So, anything I could find where I could have some control, something where I could put my hand on and say, "I'm in possession of this. I'm in authority over this." Yeah. So it wasn't control was the word. word.
word. Maybe I could phrase that a little differently. So for me like when I like I have had have a need sometimes even now still to strugg when I struggle with this like when I'm going through some difficulty like personally I have my highs and lows that battle depression on and off and it took me a while to get to this place where I I just gave up trying to control my image of people right and so there was maybe some shame associated with that. like if they know what I'm really going through, they're not going to look at me the same.
And so out of that shame of what I was dealing with, there was this desire there to control my image so that people would think, what I'm saying? Oh, he's not. And so like when you talk about like obviously in my mind and I'm not trying to put words in your mouth like dealing with cancer I imagine there's a lot of fear right that you were dealing with that you grabbed a hold of the fatigue and some other things like is there anything else that maybe sticks out?
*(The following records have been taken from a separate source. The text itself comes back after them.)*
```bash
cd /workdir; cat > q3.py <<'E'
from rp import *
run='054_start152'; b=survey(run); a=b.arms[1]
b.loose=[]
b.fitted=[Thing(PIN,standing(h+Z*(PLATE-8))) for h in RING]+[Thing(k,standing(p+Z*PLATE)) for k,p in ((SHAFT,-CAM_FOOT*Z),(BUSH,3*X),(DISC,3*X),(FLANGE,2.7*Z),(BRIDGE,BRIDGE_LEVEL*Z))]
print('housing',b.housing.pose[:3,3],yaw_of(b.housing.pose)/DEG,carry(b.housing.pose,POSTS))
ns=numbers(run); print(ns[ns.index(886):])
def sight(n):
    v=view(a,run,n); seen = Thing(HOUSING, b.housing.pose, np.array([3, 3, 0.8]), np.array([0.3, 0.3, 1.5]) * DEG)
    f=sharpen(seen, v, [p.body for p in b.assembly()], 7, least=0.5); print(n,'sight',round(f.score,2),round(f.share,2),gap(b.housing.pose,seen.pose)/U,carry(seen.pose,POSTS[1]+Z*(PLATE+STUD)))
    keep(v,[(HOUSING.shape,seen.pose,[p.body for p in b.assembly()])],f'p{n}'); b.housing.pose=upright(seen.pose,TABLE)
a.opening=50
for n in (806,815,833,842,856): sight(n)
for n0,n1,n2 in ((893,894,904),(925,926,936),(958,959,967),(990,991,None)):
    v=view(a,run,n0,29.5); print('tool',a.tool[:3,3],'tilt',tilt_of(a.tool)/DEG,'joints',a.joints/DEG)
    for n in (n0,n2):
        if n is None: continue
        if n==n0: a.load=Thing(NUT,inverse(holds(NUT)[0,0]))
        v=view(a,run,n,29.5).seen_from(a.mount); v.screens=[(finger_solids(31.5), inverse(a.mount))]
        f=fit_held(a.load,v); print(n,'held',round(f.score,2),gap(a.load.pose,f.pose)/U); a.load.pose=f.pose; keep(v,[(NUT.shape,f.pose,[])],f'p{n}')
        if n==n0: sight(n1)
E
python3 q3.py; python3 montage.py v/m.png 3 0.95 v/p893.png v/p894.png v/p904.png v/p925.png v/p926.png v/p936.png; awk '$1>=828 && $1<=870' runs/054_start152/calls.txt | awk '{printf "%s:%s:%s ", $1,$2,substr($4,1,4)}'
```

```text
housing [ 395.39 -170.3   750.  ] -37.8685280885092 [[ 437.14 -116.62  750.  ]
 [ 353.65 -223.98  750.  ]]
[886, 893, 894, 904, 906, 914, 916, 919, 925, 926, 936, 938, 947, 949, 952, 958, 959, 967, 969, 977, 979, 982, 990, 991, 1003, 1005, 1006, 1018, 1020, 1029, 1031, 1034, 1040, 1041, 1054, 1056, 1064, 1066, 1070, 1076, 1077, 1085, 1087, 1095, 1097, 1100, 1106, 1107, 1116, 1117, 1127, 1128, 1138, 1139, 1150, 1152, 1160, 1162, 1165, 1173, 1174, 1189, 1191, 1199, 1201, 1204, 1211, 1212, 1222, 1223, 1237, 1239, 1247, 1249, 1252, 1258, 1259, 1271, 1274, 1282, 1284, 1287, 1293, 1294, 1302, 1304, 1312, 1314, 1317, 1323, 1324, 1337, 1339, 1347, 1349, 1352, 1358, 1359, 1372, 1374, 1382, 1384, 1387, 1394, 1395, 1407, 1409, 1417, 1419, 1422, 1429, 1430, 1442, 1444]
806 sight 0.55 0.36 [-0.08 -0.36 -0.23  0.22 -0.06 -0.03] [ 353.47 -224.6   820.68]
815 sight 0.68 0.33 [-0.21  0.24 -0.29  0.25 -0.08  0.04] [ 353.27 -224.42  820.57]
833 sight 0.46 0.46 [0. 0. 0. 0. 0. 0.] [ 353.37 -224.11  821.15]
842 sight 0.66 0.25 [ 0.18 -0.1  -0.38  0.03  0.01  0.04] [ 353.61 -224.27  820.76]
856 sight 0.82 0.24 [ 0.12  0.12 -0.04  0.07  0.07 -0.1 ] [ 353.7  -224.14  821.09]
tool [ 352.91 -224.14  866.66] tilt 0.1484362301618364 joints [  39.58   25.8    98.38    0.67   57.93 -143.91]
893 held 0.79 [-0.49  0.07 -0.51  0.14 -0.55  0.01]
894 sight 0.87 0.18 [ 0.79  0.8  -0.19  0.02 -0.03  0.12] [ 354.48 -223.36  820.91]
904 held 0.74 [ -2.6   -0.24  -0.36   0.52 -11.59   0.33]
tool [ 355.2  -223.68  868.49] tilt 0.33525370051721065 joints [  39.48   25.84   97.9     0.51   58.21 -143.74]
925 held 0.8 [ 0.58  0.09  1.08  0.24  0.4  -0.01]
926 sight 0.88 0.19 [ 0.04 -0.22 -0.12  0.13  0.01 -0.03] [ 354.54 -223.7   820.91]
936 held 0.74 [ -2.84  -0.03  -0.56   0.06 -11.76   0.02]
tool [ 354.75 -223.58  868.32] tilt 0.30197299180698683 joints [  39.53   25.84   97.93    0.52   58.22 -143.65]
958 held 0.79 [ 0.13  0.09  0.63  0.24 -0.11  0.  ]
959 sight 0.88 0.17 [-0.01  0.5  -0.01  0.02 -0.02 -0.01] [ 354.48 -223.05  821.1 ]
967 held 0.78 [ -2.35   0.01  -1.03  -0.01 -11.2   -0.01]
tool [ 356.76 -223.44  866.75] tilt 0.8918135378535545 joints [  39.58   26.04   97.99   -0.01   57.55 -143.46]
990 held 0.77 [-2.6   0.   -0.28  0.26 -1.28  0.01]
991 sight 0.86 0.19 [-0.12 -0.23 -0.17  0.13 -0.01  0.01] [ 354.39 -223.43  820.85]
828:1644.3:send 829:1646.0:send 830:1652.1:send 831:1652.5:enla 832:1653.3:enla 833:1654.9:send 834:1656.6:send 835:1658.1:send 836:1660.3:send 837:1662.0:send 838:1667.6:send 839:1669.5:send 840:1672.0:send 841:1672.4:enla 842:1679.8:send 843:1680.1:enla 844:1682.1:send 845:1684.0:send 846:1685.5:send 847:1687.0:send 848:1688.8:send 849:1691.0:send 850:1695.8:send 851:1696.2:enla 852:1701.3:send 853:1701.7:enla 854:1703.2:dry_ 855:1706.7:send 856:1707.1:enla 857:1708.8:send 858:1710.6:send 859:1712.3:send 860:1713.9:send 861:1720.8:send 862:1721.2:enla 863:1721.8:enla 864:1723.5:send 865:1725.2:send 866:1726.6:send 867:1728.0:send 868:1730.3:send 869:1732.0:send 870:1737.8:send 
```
Oh, I would say very similar to what you're talking about, but I came at it with the opposite angle of pride, not wanting to admit shame, not wanting to admit, trying to give a front that I'm in control even when obviously spiraling out of control.
So, it was more pride, not willing to admit, wanting to give off this front of I've got it under control. Yeah. Wow. Yeah.
That's that's powerful, man. I completely forgot. you've told me the story about your cancer diagnosis before, but it's just been a while since I've heard it. And it's just it's impactful to hear that and think about that and the aspect of this conversation, right?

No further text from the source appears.